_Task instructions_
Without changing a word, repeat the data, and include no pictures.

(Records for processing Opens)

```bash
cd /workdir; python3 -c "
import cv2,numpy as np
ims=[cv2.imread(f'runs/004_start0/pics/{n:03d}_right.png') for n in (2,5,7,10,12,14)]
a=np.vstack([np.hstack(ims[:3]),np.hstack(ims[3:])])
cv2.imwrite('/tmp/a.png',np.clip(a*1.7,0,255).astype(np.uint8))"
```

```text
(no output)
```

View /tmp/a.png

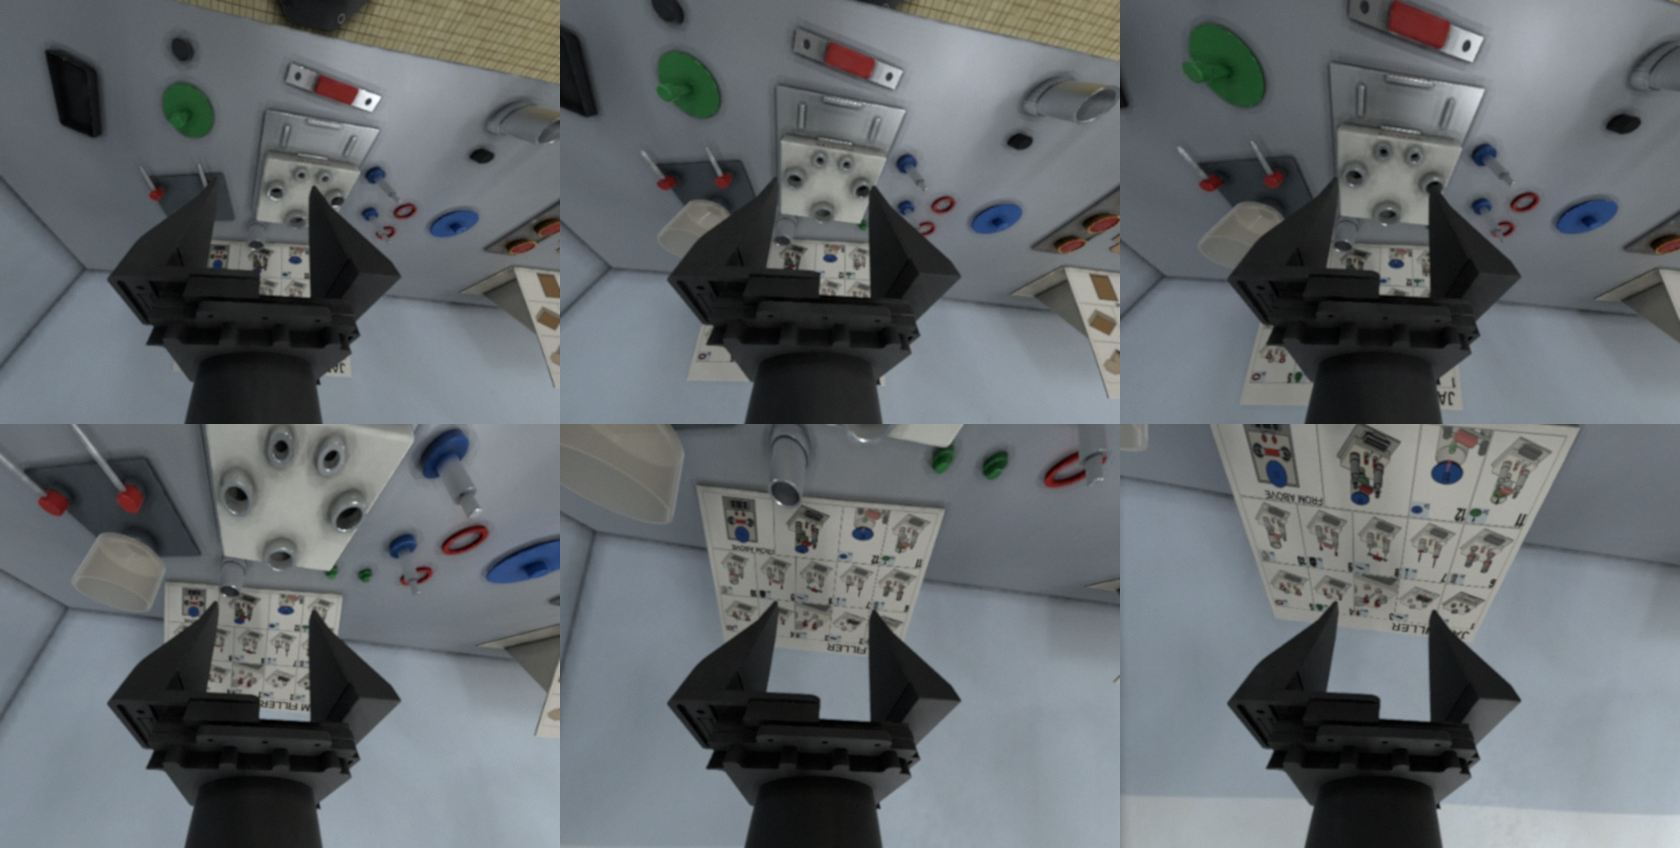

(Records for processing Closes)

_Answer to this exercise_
```bash
cd /workdir; python3 -c "
import cv2,numpy as np
ims=[cv2.imread(f'runs/004_start0/pics/{n:03d}_right.png') for n in (2,5,7,10,12,14)]
a=np.vstack([np.hstack(ims[:3]),np.hstack(ims[3:])])
cv2.imwrite('/tmp/a.png',np.clip(a*1.7,0,255).astype(np.uint8))"
```

```text
(no output)
```

View /tmp/a.png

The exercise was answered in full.